In June 2019, Thomas graduated top of his class from Nuclear Field “A” School. Standing tall in his white uniform alongside his Navy brothers and sisters, Thomas was able to pause for a moment and remember how far he’d come in a just a few, short years. 

“Education is the greatest equalizer in our world. You can’t have a functioning society without it,” Thomas said. 

Thomas isn’t ashamed of his past—looking back on the years spent out of school, or sitting in the freezing rain clutching his textbooks, he knows that it has all made him stronger.  Today, he’s using his accomplishments to help inspire his family. While his mother still struggles with self-sufficiency, she is proud of Thomas’ achievements. Thomas has even made strides to repair the relationship with his father, who has overcome his mental health issues.
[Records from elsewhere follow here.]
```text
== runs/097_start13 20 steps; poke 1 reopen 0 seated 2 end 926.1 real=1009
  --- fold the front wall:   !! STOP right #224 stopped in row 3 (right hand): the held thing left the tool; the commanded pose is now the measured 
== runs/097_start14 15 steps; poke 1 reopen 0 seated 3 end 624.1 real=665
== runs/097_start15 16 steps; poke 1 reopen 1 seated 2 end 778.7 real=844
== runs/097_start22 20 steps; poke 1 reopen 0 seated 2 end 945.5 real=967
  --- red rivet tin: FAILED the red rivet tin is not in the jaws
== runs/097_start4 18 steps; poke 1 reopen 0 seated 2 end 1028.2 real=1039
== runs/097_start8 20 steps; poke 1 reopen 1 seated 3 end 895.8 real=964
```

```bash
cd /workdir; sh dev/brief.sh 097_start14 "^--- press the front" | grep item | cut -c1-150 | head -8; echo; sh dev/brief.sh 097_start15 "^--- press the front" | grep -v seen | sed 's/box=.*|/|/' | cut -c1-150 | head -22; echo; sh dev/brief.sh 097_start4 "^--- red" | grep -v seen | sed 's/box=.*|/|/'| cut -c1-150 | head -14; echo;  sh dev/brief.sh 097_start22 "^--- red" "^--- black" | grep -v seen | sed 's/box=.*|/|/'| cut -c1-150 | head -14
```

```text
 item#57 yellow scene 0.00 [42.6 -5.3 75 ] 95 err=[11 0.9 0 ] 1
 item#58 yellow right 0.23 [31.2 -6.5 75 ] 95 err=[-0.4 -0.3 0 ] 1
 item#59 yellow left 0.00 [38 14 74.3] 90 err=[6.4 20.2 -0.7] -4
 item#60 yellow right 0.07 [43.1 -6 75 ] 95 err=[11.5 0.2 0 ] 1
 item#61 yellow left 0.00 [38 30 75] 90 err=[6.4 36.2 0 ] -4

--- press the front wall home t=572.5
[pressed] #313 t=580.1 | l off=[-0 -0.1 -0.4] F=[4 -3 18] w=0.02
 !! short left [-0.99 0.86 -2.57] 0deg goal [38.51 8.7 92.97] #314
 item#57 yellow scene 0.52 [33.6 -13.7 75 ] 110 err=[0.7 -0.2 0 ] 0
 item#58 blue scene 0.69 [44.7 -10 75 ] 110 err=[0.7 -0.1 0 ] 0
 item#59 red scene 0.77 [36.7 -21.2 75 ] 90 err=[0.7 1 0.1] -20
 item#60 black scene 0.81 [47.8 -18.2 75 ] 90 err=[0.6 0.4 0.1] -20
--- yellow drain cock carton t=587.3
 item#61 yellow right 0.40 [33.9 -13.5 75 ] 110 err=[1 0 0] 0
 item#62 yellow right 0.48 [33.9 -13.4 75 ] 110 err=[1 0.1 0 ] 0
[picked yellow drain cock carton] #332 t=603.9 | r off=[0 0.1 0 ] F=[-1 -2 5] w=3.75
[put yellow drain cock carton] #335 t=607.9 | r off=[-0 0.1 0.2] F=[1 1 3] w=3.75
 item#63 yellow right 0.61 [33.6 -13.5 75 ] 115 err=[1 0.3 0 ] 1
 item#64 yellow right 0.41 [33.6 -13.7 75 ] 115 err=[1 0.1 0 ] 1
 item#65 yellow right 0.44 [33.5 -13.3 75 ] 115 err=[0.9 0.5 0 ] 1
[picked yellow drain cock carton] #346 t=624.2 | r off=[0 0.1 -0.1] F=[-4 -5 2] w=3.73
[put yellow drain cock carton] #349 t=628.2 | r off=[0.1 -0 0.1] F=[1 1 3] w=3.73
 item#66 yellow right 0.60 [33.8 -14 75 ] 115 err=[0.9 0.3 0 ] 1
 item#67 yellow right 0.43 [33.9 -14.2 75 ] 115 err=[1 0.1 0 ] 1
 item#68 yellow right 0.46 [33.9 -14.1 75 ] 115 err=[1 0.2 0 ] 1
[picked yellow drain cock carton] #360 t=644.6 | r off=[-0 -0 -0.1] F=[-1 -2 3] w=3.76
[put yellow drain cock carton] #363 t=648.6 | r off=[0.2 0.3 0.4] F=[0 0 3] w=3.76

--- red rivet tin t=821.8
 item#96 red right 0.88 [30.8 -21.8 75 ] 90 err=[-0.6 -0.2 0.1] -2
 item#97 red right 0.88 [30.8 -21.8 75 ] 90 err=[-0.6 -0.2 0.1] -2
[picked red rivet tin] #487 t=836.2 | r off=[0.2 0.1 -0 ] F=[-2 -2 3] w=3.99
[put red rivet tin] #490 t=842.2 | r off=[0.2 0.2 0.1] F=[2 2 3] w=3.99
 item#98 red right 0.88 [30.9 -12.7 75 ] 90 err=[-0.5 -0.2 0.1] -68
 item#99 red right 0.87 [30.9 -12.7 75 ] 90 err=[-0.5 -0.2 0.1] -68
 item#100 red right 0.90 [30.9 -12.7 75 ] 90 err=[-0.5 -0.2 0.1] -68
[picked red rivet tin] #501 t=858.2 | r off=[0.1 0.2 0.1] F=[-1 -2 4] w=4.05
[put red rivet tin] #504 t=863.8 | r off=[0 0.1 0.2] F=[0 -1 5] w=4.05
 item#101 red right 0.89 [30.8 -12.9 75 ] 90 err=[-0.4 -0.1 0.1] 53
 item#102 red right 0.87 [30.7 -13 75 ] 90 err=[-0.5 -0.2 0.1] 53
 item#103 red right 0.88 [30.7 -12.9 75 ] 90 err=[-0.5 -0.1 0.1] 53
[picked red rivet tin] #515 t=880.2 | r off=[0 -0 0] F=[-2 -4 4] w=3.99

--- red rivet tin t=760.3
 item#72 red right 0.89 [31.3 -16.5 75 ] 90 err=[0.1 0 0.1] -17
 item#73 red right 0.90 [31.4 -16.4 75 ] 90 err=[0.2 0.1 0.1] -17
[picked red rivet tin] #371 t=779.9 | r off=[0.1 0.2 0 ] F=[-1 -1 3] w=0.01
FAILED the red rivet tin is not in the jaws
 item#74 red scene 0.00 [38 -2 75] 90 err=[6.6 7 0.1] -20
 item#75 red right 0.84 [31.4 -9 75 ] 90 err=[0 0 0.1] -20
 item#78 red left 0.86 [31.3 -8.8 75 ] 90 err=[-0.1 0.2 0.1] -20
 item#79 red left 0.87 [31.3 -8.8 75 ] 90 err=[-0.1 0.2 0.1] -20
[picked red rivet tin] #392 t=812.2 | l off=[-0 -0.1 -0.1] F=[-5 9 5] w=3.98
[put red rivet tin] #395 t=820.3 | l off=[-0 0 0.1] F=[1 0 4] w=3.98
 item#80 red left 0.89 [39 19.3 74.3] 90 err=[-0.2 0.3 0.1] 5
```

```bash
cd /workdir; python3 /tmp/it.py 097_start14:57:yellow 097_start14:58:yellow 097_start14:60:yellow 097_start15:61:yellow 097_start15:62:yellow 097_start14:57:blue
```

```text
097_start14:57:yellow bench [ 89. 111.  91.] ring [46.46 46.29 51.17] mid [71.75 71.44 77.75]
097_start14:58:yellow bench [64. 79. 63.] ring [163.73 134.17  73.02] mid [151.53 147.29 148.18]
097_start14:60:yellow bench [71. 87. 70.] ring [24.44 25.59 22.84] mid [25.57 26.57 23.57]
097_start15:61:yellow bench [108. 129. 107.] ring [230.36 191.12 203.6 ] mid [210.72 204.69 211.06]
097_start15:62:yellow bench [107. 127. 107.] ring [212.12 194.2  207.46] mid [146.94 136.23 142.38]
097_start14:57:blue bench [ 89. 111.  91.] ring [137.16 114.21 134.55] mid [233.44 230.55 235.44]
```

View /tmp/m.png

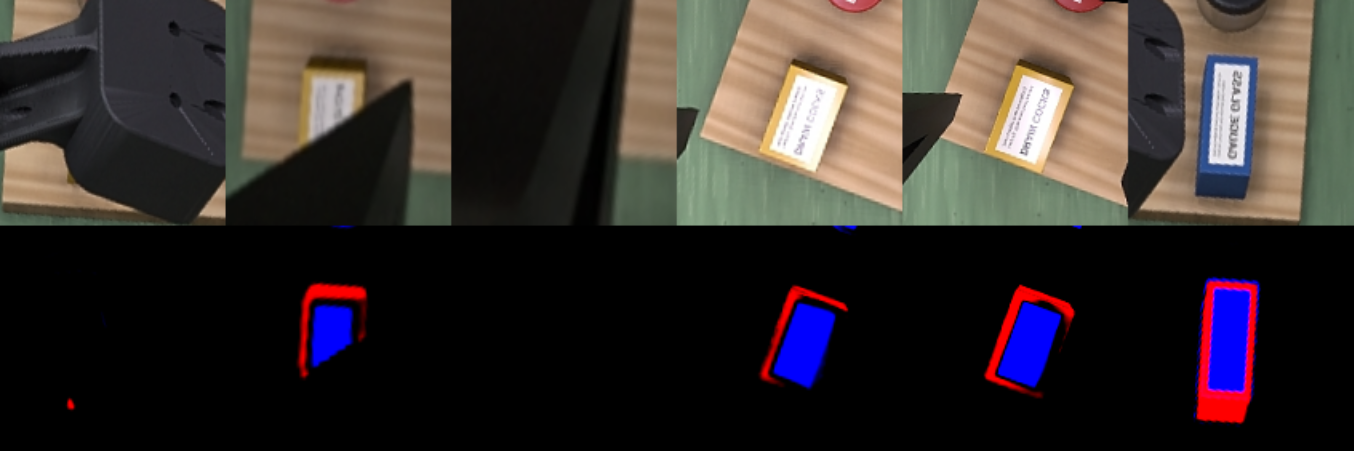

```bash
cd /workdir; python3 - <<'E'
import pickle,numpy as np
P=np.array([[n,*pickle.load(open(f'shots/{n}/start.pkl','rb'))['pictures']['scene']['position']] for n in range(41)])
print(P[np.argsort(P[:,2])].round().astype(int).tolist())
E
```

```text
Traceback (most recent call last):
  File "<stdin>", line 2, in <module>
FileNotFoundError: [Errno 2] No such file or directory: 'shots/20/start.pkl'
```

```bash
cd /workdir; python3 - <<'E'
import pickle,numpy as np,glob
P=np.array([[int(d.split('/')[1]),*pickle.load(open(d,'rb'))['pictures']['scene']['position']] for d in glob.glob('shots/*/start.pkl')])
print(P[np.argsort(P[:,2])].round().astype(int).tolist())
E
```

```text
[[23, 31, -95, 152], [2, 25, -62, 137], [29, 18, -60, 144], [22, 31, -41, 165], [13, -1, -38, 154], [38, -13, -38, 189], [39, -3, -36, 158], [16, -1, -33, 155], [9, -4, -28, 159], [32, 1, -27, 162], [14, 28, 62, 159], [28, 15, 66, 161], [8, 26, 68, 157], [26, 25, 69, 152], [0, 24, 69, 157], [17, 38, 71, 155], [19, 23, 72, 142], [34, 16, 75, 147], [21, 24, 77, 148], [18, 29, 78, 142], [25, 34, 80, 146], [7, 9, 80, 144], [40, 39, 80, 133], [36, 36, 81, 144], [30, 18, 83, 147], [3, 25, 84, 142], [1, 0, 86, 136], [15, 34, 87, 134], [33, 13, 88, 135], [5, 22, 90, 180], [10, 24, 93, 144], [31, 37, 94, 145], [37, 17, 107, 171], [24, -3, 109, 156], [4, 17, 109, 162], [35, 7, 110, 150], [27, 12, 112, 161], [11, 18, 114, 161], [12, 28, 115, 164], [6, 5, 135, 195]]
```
Thomas is living proof that, no matter how dire your economic situation might be, there’s always a ray of hope.

“If you study and you work hard, you can achieve anything you want in life,” Thomas adds. 

Thomas now finds himself continuing his education at Nuclear Power School. Upon graduation, he will continue training with twenty-four weeks of instruction at the Nuclear Power Training Unit (NPTU). This training involves simulated maintenance of nuclear reactor plans. After that, he’ll serve aboard a submarine, powering the most complex nuclear reactor systems in the Navy.

WHAT IS AN ELECTRONICS TECHNICIAN?

Nuclear Electronics Technicians operate and perform maintenance on the electronic systems that make the nuclear reactor on Navy ships run. From submarines to aircraft carriers, these Sailors calibrate the actual nuclear control rods to generate power aboard ships. After your training at Nuclear Power & Prototype School, you’ll be part of a watch team that enables the fission process, generating steam for propulsion. Few can say they get hands-on experience in a nuclear power plant just three years out of high school—you’re one of them.

Enlisted Sailors working in nuclear operations will  have the opportunity to work at sea or ashore. Their assignment could also place them in an intense, fast-paced environment aboard a nuclear-powered submarine or aircraft carrier.